Charlotte Eisler's life encompassed extraordinary musical, intellectual, and political transformations. From her early promise as a young musician in the Habsburg Empire through her involvement in the underground Communist movement, her years of exile in Moscow and England, and her difficult return to post-war Vienna, she maintained her commitment to music and her political ideals despite personal cost. Her story illustrates both the achievements possible for a determined artist and the price paid by those whose political convictions put them at odds with the established order of their time.

Sources

Hannes Heher, Weit über’s Ziel geschossen - Charlotte Eisler: Sängerin, Pianistin, Musikologin, Kommunistin. In: Communications of the Alfred Klahr Society . No. 3 , 2020 ( online PDF; accessed June 2025]).

Michael Haas, The Kaleidoscopic Contradictions of Hanns Eisler 1898-1962, Forbidden Music blog

Betz, Albrecht. Hanns Eisler, Political Musician. Translated by Bill Hopkins. Cambridge, UK: Cambridge University Press, 1982.
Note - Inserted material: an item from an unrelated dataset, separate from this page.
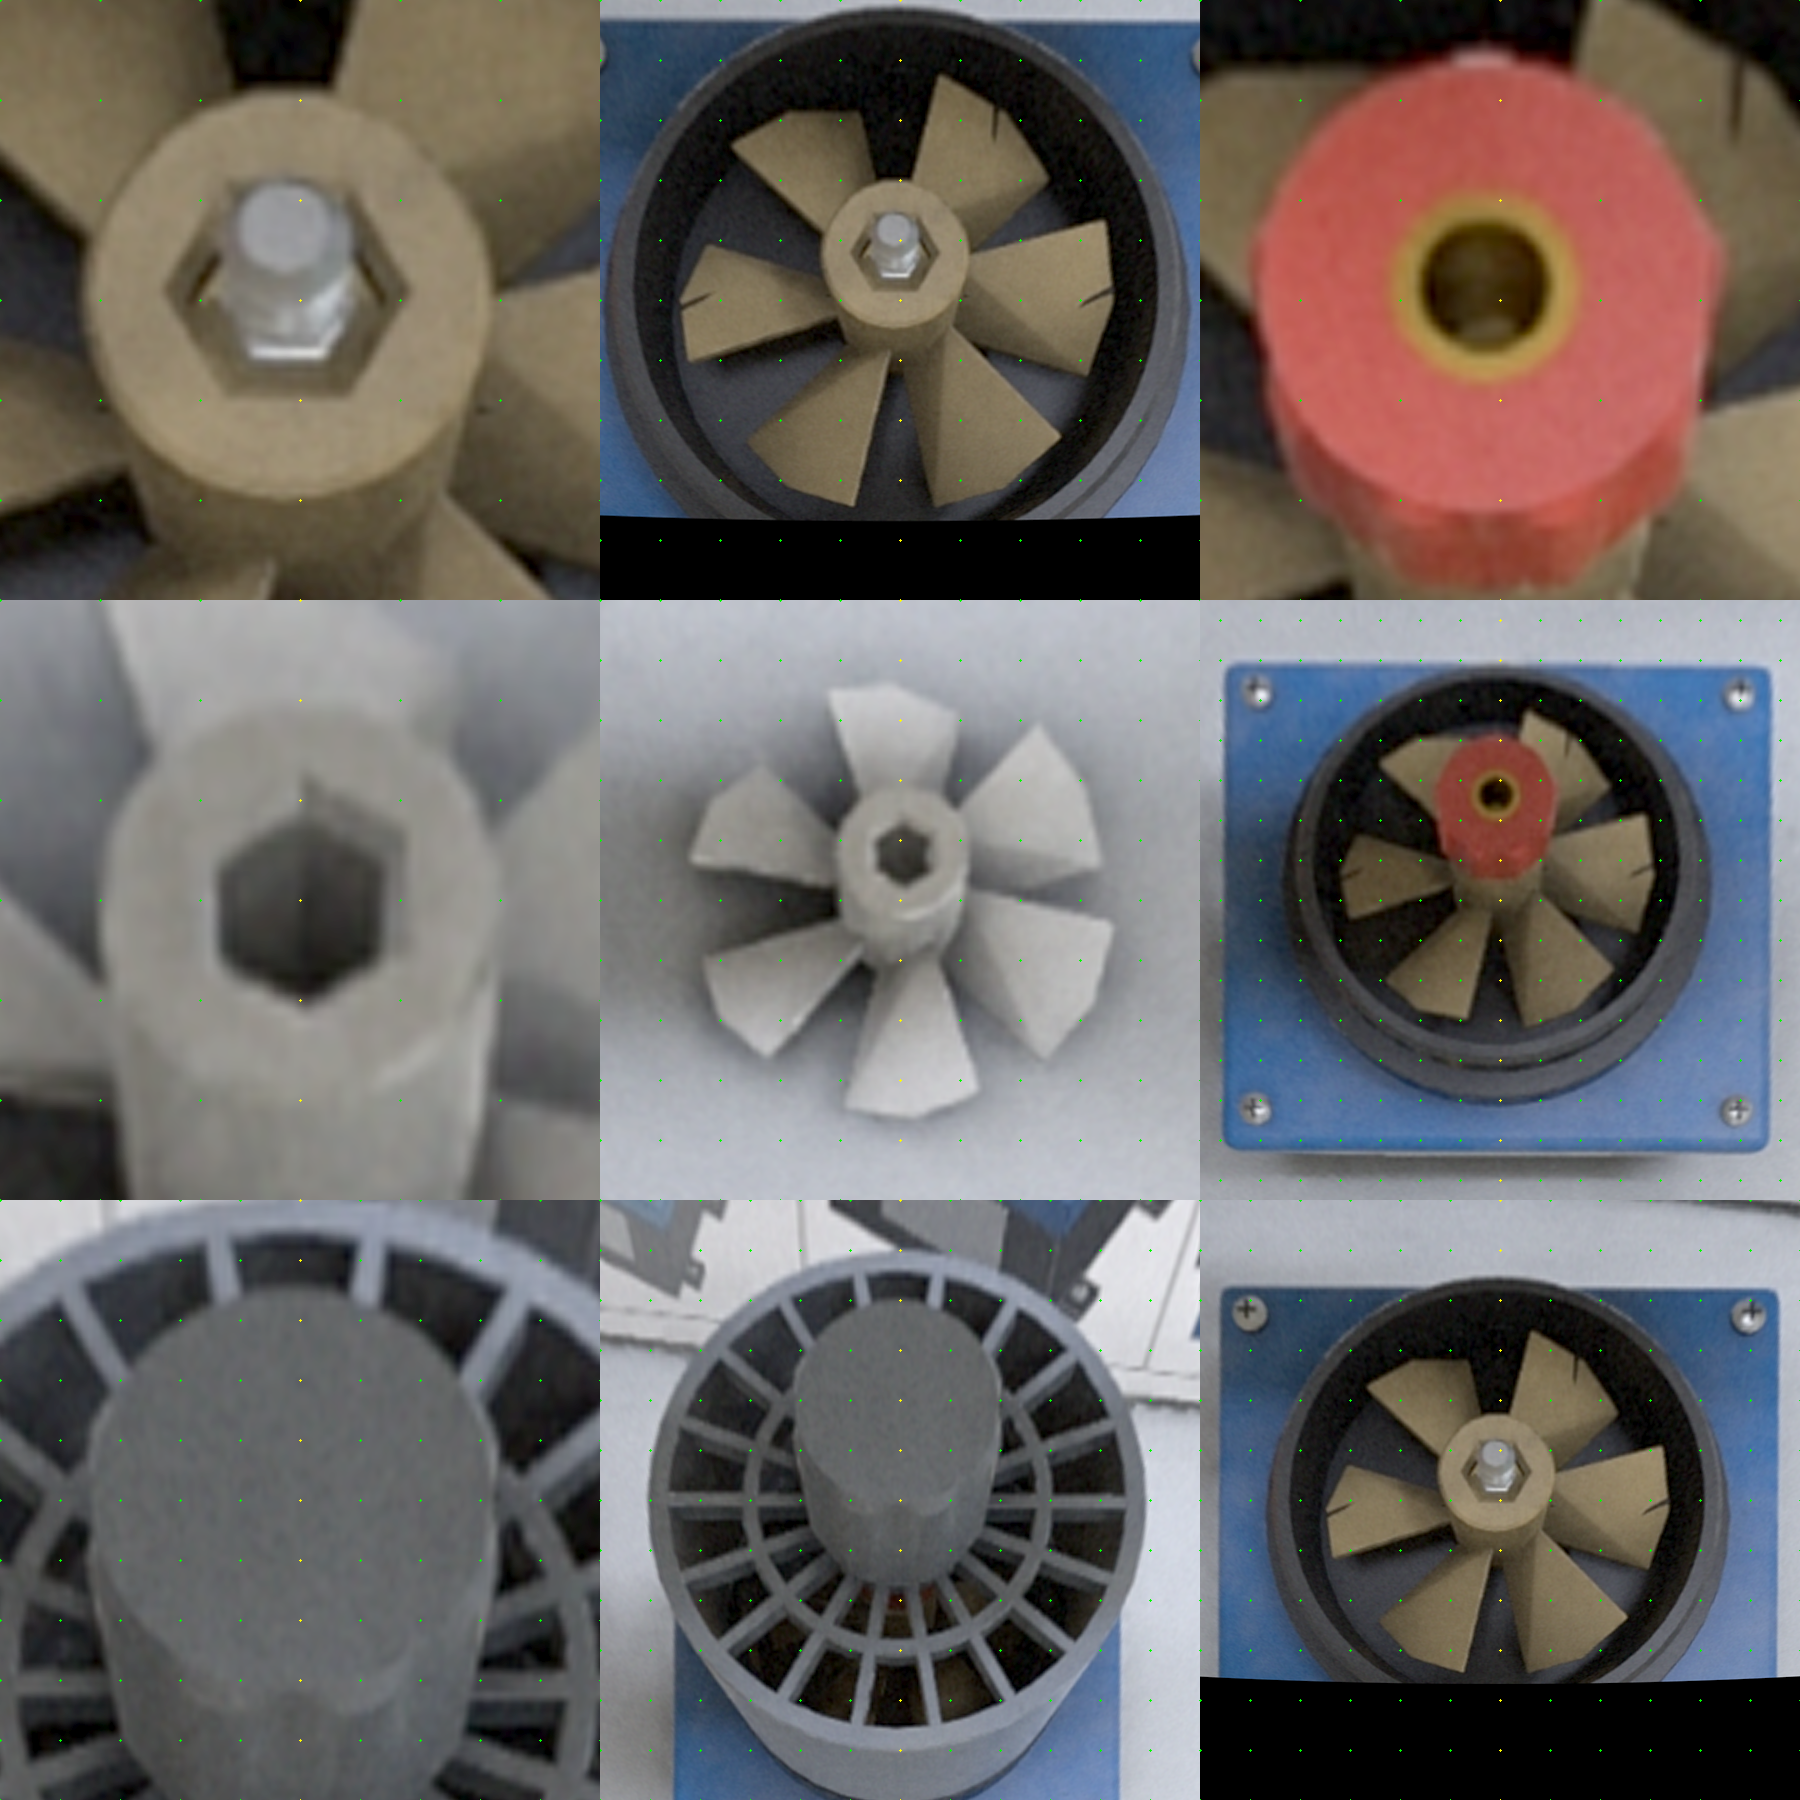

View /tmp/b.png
Blake, David, ed. Hanns Eisler: A Miscellany. NY: Har-wood Academic Publishers, 1995.

Brockhaus, Heinz Alfred. Hanns Eisler. Leipzig: VEB Breitkopf & Härtel, 1961.

Pass, Walter, Gerhard Scheit, and Wilhelm Svoboda. Orpheus im Exil: Die Vertreibung der österreichischen Musik von 1938 bis 1945. Vienna: Verlag für Gesellschaftskritik, 1995.